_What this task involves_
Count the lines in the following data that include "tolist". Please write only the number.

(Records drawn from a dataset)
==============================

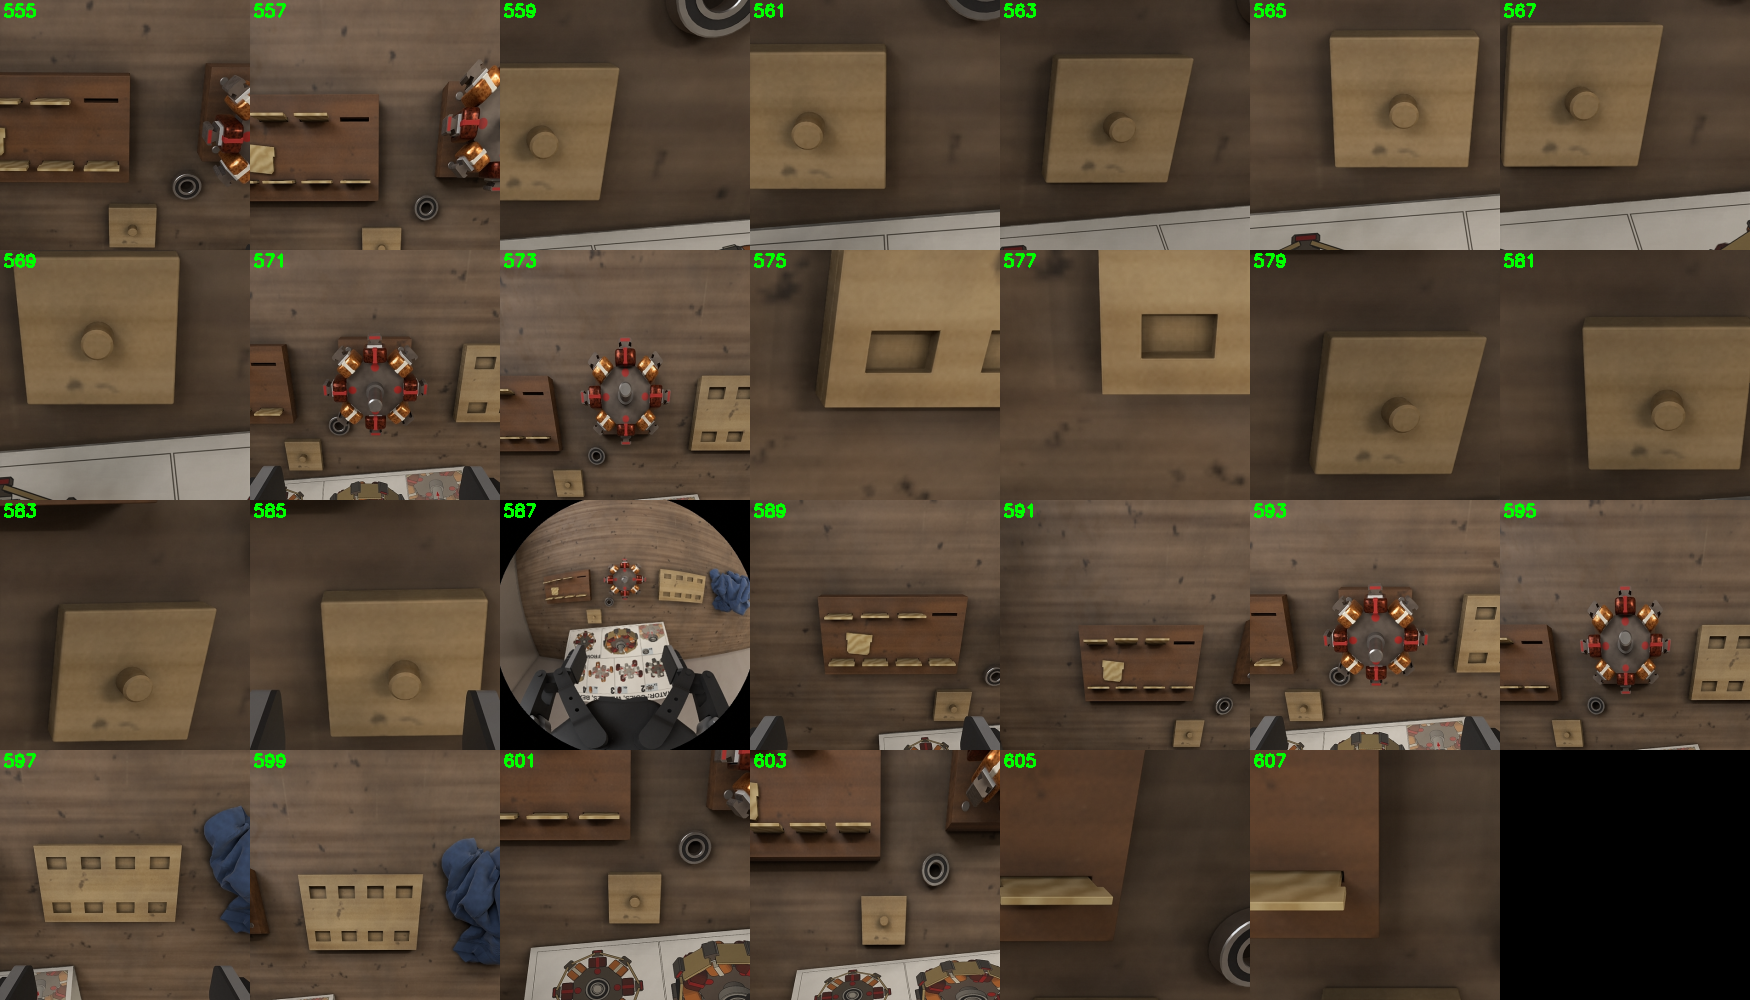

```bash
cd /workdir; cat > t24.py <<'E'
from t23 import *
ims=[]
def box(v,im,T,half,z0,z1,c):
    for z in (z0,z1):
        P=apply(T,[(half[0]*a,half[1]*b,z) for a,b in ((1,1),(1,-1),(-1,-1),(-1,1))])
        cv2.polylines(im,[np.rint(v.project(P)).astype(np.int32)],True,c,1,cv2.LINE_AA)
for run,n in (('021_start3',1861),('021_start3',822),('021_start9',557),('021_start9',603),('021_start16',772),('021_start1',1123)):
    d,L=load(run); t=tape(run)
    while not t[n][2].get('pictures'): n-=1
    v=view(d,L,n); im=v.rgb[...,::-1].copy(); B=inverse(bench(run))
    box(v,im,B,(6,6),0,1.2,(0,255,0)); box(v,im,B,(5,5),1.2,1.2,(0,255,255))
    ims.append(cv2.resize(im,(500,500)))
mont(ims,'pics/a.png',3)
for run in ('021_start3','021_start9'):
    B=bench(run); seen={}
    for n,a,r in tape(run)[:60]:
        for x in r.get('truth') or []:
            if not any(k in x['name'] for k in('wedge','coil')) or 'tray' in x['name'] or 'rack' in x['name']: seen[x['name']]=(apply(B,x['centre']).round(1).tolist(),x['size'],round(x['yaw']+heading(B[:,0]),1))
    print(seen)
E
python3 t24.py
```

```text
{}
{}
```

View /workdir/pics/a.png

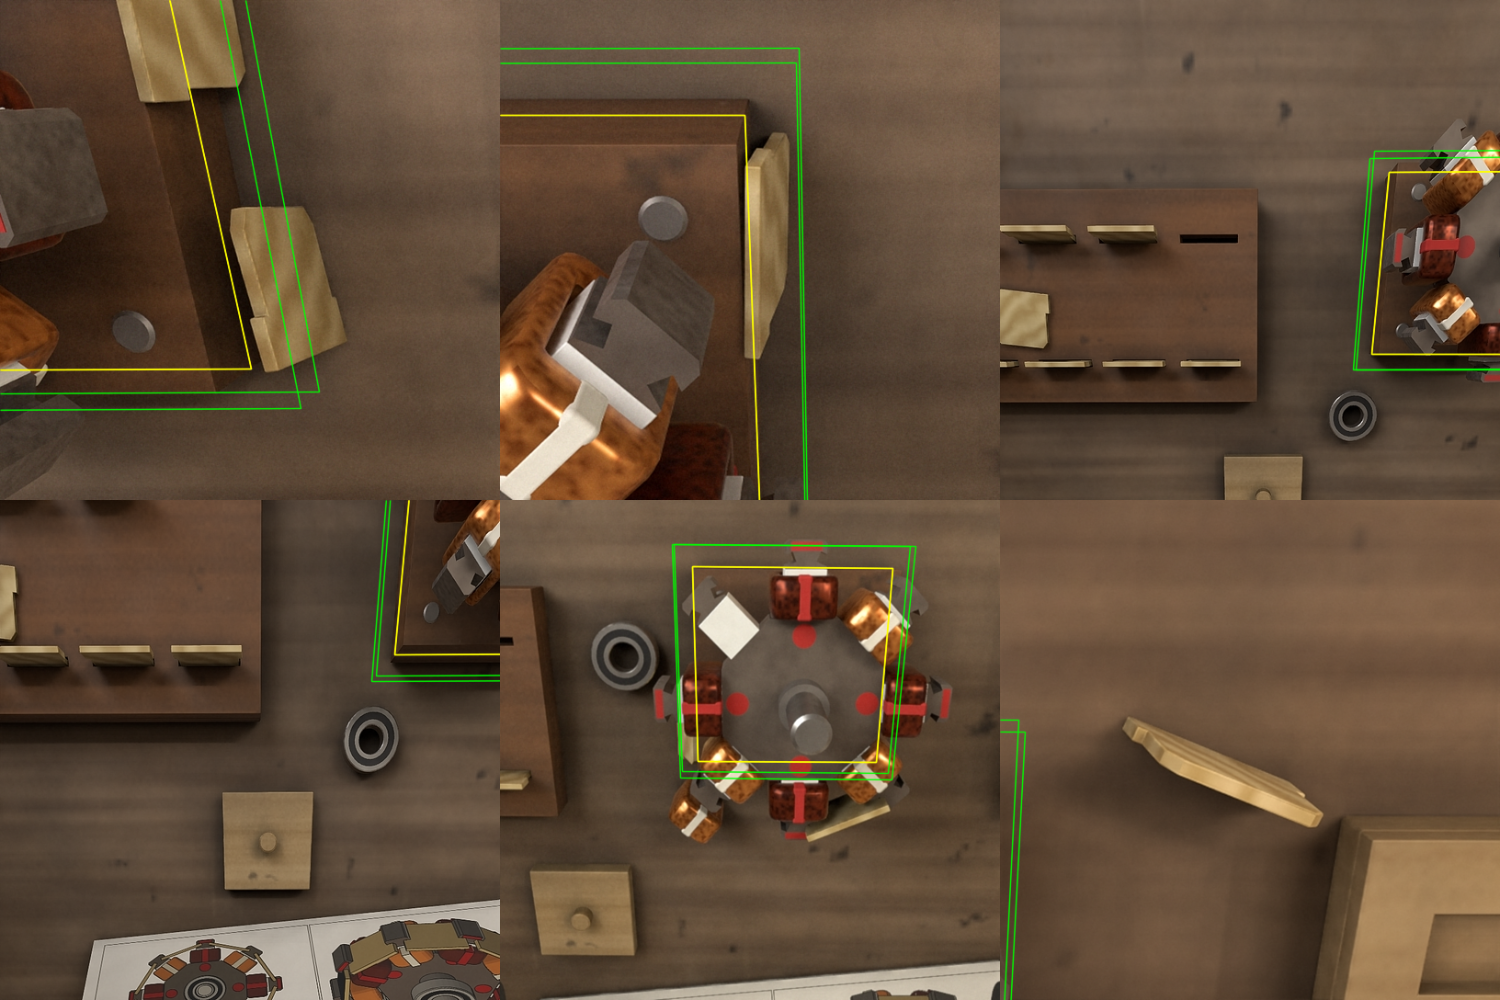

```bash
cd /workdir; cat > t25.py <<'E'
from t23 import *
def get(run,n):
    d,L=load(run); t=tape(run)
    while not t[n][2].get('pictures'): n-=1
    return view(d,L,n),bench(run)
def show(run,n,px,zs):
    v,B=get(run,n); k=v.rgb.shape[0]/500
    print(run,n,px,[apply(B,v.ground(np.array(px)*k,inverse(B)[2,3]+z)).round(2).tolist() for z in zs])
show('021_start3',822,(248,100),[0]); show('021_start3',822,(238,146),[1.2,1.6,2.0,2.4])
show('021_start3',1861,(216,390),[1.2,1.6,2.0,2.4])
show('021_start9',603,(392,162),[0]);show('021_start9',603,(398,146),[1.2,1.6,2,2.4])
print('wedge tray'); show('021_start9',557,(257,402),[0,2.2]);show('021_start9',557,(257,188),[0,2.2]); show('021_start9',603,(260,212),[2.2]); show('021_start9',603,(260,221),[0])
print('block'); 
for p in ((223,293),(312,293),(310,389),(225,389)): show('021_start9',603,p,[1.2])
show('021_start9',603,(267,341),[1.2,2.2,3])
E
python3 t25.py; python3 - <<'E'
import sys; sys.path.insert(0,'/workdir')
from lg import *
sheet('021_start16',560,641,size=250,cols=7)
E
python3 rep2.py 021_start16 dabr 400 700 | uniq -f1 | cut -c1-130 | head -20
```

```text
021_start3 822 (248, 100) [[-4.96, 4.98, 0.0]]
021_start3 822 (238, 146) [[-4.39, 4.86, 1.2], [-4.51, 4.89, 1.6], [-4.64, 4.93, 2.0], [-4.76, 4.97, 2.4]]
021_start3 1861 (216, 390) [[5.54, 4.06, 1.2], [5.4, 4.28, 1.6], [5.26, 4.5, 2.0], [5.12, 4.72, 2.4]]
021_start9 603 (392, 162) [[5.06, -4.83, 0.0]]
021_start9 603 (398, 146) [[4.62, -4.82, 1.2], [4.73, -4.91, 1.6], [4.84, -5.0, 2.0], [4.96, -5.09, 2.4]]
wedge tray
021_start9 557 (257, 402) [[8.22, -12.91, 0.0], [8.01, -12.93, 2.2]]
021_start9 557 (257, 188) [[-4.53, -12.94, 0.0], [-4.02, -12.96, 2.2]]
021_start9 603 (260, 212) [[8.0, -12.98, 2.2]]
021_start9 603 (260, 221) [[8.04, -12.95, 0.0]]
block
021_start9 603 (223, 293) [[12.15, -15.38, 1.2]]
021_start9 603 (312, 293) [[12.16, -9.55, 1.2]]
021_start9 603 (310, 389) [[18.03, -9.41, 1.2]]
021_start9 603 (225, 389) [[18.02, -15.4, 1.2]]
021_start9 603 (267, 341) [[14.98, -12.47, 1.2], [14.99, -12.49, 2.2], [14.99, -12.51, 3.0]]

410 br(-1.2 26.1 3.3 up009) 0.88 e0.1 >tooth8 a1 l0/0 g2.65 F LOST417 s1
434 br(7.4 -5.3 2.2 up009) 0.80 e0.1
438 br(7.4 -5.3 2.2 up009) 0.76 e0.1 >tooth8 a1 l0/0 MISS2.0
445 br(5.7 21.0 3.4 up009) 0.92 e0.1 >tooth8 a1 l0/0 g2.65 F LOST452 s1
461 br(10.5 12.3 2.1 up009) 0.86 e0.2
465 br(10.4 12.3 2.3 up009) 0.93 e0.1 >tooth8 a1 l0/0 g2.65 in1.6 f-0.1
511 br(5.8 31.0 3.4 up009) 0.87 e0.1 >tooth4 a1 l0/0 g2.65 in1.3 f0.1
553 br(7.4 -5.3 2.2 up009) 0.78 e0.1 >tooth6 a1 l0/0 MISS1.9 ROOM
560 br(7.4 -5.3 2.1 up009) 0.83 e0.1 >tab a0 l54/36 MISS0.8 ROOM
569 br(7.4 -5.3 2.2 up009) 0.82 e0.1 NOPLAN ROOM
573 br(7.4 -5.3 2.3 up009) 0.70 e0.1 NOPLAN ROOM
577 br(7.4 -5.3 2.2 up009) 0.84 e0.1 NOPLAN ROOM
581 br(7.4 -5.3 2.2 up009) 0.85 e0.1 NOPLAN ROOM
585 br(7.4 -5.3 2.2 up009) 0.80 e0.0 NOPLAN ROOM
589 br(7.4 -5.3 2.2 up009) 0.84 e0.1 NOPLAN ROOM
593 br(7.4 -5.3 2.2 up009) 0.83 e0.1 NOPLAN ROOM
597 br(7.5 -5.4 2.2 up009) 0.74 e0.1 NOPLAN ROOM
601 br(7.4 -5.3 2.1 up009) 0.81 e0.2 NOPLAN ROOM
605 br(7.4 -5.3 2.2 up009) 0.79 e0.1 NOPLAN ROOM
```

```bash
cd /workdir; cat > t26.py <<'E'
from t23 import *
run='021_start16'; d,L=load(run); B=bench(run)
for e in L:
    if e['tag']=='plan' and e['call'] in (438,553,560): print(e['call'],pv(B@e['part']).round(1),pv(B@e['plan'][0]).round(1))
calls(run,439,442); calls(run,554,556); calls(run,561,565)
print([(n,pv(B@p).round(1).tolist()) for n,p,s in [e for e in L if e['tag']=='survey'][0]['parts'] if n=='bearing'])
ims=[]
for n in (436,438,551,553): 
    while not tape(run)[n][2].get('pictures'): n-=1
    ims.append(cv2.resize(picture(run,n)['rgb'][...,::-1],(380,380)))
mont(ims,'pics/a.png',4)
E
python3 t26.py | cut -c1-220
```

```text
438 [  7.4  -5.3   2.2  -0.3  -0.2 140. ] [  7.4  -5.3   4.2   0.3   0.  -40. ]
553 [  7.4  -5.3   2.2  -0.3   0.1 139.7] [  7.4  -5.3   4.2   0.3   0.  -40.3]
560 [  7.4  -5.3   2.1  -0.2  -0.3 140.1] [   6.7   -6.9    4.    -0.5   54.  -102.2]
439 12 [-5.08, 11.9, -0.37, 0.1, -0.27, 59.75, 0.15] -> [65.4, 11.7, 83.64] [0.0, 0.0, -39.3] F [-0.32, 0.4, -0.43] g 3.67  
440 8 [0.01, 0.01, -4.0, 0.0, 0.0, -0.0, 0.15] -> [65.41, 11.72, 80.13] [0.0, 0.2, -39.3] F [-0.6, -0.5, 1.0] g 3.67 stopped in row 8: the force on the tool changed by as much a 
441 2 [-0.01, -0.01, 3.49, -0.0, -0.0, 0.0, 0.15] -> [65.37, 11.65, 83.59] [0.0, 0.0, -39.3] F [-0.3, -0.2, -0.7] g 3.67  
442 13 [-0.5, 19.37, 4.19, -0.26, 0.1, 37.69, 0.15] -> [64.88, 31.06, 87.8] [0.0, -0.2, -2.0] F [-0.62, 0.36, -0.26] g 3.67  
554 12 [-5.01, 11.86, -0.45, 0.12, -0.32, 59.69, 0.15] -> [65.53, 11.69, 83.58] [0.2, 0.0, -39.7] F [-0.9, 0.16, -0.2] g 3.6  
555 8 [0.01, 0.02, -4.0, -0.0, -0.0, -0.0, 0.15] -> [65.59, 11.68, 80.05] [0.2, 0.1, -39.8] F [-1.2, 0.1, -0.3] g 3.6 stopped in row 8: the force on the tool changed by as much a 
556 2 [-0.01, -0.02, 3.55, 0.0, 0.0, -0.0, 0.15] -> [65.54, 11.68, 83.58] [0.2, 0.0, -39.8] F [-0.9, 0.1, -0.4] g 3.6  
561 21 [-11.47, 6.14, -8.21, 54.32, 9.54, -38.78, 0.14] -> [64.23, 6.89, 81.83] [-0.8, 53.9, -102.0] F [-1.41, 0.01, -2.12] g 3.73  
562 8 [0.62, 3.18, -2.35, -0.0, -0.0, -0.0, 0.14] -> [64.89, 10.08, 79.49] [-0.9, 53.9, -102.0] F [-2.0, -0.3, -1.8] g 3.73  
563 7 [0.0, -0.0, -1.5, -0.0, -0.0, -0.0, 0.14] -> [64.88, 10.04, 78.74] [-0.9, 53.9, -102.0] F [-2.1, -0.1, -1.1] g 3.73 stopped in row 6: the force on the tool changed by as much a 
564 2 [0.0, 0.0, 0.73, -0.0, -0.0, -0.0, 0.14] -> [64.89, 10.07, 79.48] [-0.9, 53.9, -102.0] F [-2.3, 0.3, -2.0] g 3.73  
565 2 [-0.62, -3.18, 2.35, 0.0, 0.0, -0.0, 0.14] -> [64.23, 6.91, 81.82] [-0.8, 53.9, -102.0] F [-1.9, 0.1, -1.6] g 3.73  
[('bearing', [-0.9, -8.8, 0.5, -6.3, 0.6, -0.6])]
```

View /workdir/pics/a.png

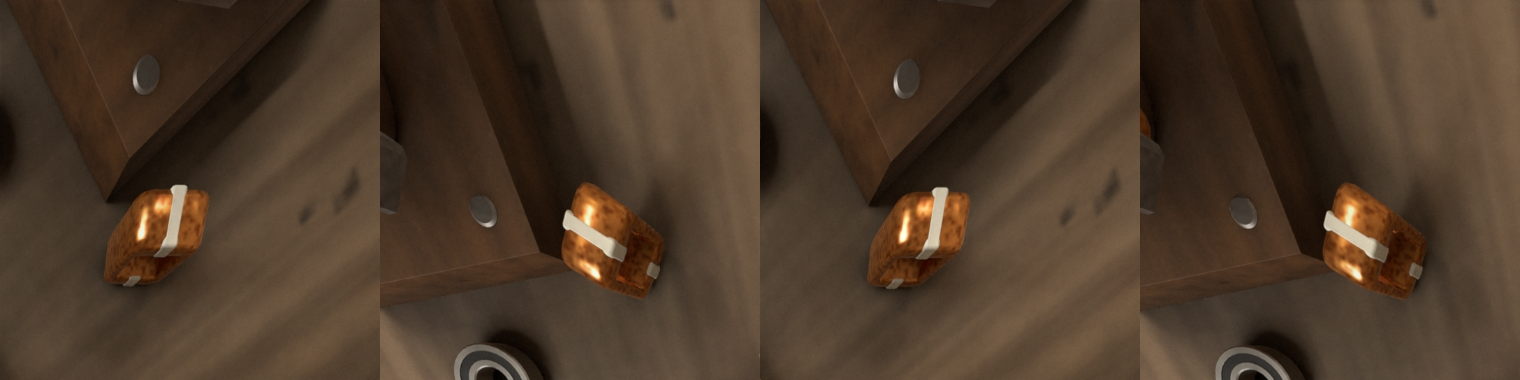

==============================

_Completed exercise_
3